Single by Soulhead

from the album Best of Soulhead
- Released: 24 January 2007 (JP)
- Recorded: 2007
- Genre: Pop, R&B
- Label: Sony Music Entertainment Japan, onenation
- Songwriter: Soulhead

Soulhead singles chronology
| "Kimi no Kiseki/Itsumademo..." (2006) | "Dear Friends" (2007) |  |

= Dear Friends (song) =

"Dear Friends" is Soulhead's fifteenth single and has been the last single they have released to date. It was released on January 24, 2007 and charted at #60 on Oricon, staying on the charts for four weeks.

==Information==
Dear Friends was released in a CD only edition. Both the title track and the B-side, "Feel Like Jumping", made it to the corresponding album, Best of Soulhead, along with their music videos. Both songs were written and arranged by Yoshika and Tsugumi. The title track was used as theme song for the film Dear Friends. The film featured Keiko Kitagawa and Yuika Motokariya.

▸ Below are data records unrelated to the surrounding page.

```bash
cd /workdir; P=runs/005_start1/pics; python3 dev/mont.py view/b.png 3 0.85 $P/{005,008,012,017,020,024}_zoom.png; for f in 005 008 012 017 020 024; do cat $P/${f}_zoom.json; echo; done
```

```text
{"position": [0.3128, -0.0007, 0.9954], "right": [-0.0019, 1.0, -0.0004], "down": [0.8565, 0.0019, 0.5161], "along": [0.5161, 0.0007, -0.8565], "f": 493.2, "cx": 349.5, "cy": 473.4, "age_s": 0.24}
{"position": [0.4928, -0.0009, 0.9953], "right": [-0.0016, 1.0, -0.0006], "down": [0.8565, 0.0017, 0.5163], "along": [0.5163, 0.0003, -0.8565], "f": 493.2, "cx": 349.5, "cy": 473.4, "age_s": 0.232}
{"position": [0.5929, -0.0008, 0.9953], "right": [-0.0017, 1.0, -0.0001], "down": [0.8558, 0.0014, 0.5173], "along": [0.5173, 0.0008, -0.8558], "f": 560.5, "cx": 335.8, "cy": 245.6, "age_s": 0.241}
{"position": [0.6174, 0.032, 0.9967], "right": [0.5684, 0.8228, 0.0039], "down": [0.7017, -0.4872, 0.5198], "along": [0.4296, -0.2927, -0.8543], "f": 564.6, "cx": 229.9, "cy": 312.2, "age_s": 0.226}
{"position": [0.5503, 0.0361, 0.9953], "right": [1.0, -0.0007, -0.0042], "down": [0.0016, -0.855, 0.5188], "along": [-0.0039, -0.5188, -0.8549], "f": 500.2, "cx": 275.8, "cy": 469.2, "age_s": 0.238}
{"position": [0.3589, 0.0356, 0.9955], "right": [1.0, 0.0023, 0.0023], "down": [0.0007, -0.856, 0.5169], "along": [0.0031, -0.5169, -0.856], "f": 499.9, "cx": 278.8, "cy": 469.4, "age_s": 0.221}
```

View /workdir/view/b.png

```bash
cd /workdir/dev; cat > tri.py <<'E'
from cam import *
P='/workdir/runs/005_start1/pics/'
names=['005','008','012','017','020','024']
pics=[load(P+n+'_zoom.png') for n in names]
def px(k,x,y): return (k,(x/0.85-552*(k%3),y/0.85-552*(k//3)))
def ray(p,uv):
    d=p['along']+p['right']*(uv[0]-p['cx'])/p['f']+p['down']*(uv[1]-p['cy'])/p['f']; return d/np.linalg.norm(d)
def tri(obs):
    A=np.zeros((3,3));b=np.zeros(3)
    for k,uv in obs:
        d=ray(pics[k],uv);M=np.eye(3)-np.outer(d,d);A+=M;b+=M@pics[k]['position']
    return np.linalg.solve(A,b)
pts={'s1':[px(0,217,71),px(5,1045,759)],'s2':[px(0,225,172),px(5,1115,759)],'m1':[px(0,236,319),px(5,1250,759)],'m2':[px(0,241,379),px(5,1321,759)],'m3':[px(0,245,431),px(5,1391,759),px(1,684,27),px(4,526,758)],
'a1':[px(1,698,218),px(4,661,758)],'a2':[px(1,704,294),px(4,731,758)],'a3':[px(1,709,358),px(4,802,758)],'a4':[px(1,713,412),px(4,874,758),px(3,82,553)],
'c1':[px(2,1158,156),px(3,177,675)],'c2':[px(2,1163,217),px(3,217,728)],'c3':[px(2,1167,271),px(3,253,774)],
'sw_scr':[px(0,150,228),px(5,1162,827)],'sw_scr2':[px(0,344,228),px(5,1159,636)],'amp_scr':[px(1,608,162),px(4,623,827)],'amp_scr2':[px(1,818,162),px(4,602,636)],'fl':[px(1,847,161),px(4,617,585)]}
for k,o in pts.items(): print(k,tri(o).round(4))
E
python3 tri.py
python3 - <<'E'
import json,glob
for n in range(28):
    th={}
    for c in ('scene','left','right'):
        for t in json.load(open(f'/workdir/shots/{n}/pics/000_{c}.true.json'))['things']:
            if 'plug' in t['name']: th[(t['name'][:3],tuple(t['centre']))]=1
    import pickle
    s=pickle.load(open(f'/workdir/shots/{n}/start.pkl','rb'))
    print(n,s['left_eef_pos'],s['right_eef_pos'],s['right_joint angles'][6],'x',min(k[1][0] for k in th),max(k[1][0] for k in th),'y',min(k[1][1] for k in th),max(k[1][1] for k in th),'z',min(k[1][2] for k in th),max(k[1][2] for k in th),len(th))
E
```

"Dear Friends" is a smooth pop/R&B song about having struggles in life, but as long as you have a special person with you, miracles are possible. "Feel Like Jumping" (stylized as FEEL LIKE JUMPING) is a pop song about not being afraid to be yourself, no matter where you are.

Unlike their previous work, which was predominantly rap, hip hop and R&B, this single was centered more around elements of pop music.

==Track listing==
===CD===
1. "Dear Friends"
2. "Feel Like Jumping"
3. "Dear Friends" (Instrumental)
4. "Feel Like Jumping" (Instrumental)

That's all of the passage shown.